You forgive because you love yourself so much because you don't want to keep hurting yourself for what happened. What happened cannot be changed. But you can forgive and let it go so you can free yourself.

I want to forgive their wrong doing towards me. I want to let go of the past so I can be free for my future. I want to, but I am not ready. I haven't heal therefore I am not ready to forgive. One day I will be able to wish it will, bless it and wish it its own freedom. That day is not today.

I'm a work in process and I'm working on healing me so I can love me more. I know they are hurting too, but at this moment I don't care. I just don't care enough to feel bad for hurting them with my truth. They say hurt people hurt people. It's a vicious cycle that humans are engaging in.

Today was a little better, but the heart still hurts. No more talking about the situation. Can't change it. Still hurts coming from someone you once loved so much.

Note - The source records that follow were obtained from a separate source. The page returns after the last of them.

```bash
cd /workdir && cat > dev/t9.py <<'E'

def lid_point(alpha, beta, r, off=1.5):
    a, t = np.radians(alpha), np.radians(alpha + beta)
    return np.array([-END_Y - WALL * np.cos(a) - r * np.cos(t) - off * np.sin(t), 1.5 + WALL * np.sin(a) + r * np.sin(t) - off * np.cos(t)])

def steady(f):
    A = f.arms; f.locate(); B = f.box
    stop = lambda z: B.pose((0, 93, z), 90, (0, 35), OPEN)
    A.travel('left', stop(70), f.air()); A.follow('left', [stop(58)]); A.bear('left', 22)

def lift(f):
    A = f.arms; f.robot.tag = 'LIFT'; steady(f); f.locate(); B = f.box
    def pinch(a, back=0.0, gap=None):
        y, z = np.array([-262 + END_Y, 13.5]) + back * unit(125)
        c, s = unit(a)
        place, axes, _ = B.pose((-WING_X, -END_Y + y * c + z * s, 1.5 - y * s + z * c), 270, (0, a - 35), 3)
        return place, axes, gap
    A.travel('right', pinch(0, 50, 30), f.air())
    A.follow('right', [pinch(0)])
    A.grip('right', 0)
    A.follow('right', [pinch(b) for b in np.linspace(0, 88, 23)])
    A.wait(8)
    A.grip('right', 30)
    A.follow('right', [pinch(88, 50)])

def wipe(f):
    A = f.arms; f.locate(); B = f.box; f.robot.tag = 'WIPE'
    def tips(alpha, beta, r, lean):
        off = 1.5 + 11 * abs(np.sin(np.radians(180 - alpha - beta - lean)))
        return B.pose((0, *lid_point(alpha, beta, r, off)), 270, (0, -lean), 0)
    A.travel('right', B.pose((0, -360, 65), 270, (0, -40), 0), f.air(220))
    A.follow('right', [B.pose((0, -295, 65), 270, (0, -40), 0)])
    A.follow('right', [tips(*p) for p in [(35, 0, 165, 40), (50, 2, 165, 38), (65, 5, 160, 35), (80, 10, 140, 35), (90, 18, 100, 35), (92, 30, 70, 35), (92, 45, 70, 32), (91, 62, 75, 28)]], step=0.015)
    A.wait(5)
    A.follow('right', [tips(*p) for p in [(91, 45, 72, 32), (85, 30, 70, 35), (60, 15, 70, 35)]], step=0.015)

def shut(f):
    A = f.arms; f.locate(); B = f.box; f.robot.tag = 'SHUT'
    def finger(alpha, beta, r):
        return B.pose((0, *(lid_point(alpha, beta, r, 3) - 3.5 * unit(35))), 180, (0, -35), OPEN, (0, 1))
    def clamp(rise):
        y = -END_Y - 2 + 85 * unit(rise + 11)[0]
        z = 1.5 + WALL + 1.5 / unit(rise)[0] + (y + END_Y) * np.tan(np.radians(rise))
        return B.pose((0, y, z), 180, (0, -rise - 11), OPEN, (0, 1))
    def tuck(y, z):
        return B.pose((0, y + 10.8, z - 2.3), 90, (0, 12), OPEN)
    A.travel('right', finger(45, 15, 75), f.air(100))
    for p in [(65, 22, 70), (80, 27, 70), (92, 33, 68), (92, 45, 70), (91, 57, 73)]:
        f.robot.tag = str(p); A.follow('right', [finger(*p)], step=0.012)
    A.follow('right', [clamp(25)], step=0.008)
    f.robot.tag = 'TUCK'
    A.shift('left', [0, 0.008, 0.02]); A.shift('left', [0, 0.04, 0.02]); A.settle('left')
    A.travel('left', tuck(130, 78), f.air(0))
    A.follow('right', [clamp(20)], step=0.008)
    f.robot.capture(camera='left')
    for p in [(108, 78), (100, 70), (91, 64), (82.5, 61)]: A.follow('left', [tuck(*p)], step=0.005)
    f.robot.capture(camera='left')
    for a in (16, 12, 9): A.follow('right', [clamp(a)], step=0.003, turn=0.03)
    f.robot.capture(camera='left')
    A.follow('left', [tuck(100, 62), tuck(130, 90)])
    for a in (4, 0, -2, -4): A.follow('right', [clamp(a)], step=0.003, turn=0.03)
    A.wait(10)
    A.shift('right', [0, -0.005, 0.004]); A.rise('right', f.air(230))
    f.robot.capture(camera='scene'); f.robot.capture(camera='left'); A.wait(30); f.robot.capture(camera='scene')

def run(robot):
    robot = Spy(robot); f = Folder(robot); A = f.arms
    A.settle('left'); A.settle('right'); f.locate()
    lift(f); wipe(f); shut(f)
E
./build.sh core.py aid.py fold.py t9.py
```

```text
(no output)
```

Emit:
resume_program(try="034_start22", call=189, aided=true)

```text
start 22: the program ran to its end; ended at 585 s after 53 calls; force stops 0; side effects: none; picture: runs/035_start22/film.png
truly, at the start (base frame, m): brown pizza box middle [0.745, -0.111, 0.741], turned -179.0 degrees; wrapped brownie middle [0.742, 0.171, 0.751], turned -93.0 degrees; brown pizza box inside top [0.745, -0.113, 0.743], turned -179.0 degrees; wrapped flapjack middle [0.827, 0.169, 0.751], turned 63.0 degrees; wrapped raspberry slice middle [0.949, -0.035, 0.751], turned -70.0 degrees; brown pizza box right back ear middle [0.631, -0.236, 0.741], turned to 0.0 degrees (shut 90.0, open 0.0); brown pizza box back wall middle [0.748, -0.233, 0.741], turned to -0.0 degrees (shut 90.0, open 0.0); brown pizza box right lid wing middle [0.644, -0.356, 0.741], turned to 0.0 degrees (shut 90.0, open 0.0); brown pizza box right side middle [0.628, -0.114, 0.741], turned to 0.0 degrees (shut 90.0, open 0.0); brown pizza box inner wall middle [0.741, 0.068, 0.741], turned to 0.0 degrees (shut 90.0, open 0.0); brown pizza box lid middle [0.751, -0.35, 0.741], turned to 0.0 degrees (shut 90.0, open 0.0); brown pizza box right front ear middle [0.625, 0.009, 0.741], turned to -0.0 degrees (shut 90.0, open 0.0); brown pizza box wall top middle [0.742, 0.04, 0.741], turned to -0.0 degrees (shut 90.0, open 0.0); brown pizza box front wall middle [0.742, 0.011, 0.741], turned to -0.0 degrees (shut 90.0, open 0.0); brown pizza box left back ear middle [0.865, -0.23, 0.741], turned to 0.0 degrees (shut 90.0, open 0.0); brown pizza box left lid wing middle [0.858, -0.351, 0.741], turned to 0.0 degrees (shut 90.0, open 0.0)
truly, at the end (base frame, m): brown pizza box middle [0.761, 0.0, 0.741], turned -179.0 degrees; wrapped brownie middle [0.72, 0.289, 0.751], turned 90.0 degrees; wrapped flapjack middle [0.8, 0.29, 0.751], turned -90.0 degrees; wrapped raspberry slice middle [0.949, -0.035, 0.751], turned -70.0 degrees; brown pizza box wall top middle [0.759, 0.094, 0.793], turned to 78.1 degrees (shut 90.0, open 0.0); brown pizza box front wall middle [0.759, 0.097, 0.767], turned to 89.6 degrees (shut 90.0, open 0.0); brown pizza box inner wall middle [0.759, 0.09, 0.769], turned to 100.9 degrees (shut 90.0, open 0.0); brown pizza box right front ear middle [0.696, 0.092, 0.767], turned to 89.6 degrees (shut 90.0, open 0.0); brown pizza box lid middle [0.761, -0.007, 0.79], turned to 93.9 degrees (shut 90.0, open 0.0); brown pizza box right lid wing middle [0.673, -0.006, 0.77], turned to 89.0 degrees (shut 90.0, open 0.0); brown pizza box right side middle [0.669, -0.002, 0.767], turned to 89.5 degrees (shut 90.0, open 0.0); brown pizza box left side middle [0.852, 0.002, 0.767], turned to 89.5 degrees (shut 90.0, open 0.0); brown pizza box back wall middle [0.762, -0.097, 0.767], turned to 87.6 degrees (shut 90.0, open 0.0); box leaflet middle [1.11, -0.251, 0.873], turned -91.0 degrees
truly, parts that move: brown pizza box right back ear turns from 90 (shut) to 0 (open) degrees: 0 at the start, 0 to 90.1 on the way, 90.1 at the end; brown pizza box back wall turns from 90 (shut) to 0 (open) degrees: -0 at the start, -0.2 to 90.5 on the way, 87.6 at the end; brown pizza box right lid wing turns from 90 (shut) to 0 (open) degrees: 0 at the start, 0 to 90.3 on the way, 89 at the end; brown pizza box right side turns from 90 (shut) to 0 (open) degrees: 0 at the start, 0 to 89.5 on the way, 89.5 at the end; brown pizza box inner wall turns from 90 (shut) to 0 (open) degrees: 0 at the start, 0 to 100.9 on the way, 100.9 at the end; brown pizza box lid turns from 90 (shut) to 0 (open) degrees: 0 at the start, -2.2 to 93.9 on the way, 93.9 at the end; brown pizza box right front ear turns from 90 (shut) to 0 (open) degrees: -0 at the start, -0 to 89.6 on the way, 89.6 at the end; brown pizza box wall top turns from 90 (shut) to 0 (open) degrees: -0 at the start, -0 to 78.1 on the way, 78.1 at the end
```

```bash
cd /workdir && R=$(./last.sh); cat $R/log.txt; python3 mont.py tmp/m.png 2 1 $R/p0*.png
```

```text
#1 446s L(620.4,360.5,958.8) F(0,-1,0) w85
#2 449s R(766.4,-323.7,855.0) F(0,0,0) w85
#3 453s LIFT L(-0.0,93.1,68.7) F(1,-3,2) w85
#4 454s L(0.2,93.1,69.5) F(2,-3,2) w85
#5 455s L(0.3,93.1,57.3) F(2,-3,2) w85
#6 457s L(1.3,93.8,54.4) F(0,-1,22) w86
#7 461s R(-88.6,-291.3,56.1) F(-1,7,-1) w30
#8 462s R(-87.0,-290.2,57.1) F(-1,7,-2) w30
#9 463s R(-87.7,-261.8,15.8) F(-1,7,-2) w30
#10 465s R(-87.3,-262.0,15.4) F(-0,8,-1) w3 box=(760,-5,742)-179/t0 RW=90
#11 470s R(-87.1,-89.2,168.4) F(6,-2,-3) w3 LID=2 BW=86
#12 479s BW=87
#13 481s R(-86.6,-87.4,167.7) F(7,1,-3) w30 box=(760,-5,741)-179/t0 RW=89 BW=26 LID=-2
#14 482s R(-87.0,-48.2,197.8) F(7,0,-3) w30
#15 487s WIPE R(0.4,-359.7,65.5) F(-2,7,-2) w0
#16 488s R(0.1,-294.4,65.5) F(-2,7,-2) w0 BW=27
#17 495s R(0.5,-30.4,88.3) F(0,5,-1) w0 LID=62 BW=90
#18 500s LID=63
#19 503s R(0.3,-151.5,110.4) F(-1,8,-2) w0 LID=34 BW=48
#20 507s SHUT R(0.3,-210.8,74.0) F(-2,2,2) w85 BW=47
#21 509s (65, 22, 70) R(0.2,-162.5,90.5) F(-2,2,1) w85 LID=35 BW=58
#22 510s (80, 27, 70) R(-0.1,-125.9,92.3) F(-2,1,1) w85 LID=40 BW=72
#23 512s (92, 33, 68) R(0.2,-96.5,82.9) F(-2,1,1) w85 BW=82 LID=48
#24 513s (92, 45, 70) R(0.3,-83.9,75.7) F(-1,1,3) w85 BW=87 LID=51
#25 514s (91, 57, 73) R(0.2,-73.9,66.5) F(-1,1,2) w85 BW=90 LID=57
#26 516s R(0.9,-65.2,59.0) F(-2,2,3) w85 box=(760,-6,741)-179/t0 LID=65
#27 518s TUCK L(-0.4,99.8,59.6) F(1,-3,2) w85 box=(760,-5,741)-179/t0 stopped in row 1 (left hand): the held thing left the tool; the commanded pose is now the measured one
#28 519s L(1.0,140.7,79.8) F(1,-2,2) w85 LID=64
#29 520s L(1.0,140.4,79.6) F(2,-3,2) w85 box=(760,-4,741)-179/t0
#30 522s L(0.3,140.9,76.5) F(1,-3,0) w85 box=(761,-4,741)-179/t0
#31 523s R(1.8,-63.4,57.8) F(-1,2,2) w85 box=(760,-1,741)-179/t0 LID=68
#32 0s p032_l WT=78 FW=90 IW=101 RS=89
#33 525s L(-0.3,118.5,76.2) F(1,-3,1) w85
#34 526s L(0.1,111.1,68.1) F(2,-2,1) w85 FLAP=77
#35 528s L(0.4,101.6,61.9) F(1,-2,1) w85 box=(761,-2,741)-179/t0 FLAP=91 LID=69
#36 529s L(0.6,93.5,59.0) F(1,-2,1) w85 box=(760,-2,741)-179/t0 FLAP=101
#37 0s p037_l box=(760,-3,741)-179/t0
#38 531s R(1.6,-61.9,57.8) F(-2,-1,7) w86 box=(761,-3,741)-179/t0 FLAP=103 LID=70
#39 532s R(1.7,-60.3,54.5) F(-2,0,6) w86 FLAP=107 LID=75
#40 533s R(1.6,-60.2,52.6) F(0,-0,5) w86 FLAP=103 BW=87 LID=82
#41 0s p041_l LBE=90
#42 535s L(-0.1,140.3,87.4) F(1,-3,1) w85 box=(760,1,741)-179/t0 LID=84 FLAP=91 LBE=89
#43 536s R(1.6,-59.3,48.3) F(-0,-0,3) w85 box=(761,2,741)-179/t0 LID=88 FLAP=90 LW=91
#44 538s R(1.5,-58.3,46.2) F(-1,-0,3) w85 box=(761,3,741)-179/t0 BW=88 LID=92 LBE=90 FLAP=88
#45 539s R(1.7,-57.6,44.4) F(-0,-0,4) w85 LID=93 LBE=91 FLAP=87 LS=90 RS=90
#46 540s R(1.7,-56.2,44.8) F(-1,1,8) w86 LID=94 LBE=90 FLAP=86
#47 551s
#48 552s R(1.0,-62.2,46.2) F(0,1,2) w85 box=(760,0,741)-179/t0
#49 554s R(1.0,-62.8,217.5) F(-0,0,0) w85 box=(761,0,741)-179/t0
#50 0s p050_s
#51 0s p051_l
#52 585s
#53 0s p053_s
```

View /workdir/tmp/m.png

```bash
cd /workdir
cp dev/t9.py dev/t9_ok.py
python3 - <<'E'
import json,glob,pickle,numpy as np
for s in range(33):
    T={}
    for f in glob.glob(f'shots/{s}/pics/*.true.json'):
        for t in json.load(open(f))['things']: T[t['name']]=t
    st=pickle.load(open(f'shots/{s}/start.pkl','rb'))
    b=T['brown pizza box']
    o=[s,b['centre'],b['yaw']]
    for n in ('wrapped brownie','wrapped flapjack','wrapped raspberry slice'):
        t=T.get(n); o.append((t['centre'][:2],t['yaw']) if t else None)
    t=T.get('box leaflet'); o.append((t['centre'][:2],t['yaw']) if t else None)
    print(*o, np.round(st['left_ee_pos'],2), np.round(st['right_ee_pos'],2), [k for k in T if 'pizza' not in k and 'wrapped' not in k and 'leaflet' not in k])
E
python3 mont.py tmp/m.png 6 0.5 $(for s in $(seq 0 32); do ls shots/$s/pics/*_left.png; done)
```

I never cut the emotional string between him and I. I knew we were never getting back together but the feeling and emotions were still there, that's why it hurts so much more.

Been thinking about the times we spent together and I do missed him, missed us. Missed having my person. Missed having a best friend, a travel buddy, date nights. Missed the sex, missed the connections. Missed the kisses.

But he has moved on, made that loud and clear for me to see. Now he has someone else to do all those things with him and I have no one but my pain and heartache.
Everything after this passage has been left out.